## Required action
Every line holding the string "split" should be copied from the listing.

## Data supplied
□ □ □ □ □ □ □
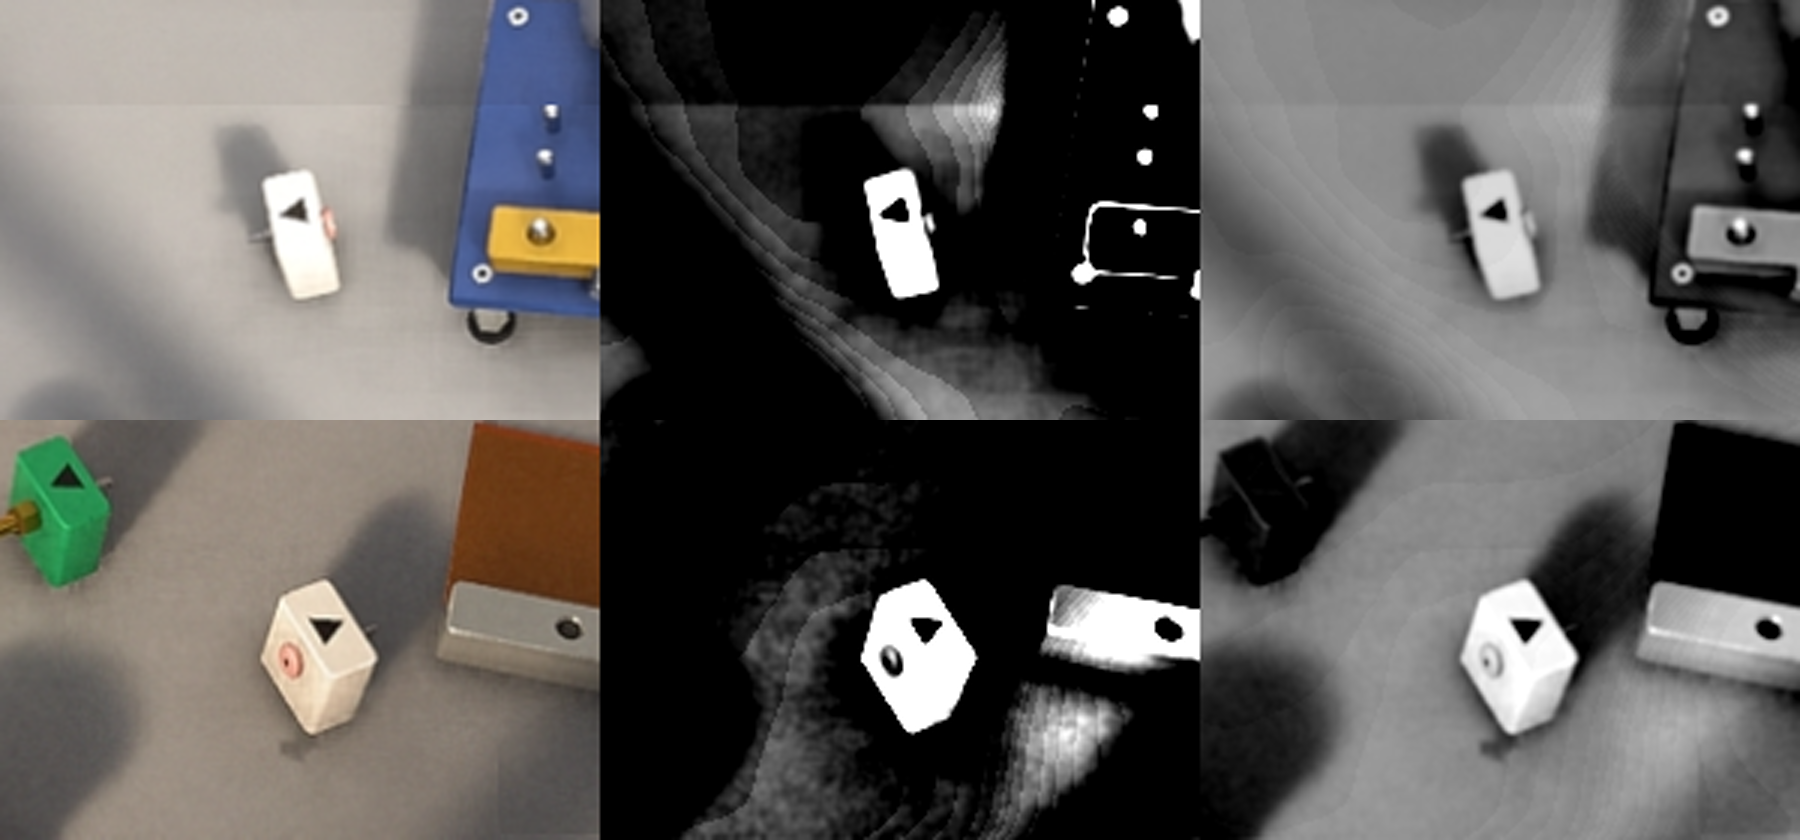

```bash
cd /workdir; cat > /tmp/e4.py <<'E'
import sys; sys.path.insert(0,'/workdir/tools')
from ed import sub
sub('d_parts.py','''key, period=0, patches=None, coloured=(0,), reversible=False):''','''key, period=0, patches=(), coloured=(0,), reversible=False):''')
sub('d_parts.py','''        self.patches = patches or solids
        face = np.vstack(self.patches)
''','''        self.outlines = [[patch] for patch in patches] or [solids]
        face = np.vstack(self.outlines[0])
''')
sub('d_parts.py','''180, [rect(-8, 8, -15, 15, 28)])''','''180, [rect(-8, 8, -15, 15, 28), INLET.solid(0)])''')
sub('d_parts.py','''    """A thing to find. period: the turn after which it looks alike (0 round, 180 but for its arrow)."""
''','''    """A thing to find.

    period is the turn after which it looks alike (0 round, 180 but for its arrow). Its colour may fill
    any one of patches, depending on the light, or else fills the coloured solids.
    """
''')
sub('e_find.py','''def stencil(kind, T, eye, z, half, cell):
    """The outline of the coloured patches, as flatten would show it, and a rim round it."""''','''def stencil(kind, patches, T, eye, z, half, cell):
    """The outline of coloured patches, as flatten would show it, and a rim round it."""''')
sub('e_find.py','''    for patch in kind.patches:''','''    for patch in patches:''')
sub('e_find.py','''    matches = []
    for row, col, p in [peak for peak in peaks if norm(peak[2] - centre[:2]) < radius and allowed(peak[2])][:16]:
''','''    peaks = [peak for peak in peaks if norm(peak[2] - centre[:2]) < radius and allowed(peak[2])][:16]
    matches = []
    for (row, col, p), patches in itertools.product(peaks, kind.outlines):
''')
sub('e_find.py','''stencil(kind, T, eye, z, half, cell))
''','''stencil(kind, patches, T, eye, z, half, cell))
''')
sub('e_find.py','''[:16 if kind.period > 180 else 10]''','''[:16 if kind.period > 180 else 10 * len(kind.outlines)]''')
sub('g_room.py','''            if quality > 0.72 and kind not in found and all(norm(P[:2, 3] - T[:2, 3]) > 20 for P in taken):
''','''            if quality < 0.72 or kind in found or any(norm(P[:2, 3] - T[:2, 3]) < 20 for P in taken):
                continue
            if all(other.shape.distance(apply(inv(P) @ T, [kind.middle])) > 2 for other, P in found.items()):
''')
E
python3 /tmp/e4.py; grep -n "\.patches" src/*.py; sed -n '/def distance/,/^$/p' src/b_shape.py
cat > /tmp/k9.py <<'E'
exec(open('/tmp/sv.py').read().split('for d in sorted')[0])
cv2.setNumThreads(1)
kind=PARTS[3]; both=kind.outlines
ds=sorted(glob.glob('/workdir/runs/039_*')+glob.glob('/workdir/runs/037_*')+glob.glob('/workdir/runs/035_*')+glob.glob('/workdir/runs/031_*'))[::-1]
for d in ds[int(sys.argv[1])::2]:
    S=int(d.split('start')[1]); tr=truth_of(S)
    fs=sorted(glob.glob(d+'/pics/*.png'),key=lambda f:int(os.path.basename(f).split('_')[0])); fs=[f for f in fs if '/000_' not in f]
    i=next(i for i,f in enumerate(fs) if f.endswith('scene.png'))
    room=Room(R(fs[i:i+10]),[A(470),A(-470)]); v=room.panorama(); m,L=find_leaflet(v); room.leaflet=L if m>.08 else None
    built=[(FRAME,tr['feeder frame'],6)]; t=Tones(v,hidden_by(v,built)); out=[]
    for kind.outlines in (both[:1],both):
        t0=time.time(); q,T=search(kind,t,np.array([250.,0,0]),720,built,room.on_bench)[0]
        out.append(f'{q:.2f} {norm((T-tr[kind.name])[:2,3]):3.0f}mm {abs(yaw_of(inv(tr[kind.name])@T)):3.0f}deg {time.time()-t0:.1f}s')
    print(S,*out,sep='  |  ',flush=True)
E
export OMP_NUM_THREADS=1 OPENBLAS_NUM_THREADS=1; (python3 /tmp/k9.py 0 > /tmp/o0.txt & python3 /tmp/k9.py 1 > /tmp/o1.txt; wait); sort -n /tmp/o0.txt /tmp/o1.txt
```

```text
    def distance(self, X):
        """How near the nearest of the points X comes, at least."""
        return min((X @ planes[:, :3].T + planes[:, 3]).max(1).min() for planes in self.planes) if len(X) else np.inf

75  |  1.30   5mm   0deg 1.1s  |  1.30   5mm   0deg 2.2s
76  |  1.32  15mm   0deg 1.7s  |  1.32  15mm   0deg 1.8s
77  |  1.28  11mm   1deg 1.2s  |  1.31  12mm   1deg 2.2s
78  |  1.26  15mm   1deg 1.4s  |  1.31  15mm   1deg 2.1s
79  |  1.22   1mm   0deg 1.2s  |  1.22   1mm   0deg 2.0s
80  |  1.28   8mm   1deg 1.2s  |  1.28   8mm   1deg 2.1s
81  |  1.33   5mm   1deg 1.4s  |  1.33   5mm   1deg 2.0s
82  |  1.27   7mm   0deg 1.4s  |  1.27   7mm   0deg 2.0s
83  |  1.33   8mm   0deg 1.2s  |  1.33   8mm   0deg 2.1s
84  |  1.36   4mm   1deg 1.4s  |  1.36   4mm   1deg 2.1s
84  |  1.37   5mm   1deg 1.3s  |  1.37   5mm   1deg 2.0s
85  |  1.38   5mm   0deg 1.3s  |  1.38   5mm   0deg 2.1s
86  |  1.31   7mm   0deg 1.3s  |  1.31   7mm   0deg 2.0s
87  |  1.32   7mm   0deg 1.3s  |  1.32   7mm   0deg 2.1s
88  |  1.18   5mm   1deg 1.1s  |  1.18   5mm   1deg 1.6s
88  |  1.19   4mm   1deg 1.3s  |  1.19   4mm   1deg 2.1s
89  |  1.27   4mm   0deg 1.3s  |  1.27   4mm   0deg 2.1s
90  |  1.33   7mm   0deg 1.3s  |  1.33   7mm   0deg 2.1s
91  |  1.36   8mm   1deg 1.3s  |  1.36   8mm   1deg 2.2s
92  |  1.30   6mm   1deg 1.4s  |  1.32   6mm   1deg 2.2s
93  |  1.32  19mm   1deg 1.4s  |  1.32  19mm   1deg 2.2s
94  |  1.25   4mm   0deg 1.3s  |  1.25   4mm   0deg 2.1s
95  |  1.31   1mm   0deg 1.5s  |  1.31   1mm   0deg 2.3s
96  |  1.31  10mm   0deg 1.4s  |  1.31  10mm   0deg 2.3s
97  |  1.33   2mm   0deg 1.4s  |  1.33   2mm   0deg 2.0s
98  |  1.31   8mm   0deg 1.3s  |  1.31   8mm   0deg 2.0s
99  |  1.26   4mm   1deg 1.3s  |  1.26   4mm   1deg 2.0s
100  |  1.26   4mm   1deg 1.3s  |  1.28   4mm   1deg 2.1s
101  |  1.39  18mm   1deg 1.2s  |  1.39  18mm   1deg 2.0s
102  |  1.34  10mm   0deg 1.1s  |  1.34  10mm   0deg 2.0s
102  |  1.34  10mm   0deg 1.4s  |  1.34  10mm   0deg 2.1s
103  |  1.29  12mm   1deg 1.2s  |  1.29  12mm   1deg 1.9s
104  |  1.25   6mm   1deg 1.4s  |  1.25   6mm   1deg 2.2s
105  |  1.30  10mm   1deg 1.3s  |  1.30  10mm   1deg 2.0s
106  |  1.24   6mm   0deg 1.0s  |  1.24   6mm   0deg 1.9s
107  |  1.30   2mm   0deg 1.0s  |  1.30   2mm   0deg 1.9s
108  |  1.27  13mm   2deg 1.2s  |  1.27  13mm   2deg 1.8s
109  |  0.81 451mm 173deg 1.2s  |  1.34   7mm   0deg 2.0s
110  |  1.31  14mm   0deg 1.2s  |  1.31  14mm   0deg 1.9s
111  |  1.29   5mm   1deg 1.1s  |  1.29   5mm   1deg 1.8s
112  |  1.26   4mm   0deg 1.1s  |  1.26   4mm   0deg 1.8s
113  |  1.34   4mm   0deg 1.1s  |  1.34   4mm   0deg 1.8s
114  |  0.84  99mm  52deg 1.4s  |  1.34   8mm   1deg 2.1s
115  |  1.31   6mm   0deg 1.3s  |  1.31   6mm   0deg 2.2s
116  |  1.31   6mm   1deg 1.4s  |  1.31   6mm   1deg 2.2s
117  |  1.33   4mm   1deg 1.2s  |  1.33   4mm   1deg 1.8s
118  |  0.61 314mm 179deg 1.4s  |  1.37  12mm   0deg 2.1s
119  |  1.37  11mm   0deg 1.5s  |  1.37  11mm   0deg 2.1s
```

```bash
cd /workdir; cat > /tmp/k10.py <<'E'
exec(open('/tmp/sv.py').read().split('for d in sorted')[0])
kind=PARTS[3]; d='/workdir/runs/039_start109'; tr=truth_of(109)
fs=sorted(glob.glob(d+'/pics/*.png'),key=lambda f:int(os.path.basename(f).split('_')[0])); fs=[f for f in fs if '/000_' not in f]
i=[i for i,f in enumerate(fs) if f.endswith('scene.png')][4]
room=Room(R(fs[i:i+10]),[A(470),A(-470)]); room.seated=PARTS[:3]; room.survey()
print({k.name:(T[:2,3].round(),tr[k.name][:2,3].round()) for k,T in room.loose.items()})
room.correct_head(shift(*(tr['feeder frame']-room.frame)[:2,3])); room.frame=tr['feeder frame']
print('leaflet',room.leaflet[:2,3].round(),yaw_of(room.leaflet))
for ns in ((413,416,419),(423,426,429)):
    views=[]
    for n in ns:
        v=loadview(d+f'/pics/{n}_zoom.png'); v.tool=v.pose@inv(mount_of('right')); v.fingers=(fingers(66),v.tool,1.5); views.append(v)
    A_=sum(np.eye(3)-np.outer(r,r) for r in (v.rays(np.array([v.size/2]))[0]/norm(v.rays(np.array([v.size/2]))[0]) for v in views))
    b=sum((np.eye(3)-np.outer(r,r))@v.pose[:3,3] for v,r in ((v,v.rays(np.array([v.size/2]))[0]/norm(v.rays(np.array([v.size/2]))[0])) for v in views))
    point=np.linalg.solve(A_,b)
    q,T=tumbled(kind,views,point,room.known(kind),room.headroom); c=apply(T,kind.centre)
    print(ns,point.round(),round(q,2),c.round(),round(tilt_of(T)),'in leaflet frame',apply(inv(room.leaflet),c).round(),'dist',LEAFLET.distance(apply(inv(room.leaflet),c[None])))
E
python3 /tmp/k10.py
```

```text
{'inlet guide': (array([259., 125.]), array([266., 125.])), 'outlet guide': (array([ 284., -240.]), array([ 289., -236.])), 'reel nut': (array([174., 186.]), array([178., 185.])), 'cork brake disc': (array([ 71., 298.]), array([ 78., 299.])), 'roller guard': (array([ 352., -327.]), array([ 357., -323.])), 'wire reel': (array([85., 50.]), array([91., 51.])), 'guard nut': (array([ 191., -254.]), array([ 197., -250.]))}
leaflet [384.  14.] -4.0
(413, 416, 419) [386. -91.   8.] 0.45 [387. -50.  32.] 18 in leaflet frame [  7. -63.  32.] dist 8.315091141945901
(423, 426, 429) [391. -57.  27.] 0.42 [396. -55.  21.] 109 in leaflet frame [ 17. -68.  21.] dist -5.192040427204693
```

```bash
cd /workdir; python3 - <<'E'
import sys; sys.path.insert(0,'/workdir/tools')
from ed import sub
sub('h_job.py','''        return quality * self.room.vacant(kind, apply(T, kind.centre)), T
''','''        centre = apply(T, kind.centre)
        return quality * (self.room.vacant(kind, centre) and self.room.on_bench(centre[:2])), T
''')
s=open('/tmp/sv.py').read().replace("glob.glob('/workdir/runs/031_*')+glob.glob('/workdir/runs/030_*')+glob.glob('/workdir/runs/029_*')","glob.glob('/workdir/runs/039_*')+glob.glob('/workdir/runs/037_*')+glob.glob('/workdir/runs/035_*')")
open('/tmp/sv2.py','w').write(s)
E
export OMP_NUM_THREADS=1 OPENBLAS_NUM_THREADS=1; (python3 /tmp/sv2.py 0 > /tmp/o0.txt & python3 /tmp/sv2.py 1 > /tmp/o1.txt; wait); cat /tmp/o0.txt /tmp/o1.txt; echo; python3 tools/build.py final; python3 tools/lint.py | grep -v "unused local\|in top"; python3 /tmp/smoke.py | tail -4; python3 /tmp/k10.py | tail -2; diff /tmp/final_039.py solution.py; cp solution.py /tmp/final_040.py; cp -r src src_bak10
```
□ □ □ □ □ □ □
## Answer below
exec(open('/tmp/sv.py').read().split('for d in sorted')[0])
    S=int(d.split('start')[1]); tr=truth_of(S)
    fs=sorted(glob.glob(d+'/pics/*.png'),key=lambda f:int(os.path.basename(f).split('_')[0])); fs=[f for f in fs if '/000_' not in f]
exec(open('/tmp/sv.py').read().split('for d in sorted')[0])
fs=sorted(glob.glob(d+'/pics/*.png'),key=lambda f:int(os.path.basename(f).split('_')[0])); fs=[f for f in fs if '/000_' not in f]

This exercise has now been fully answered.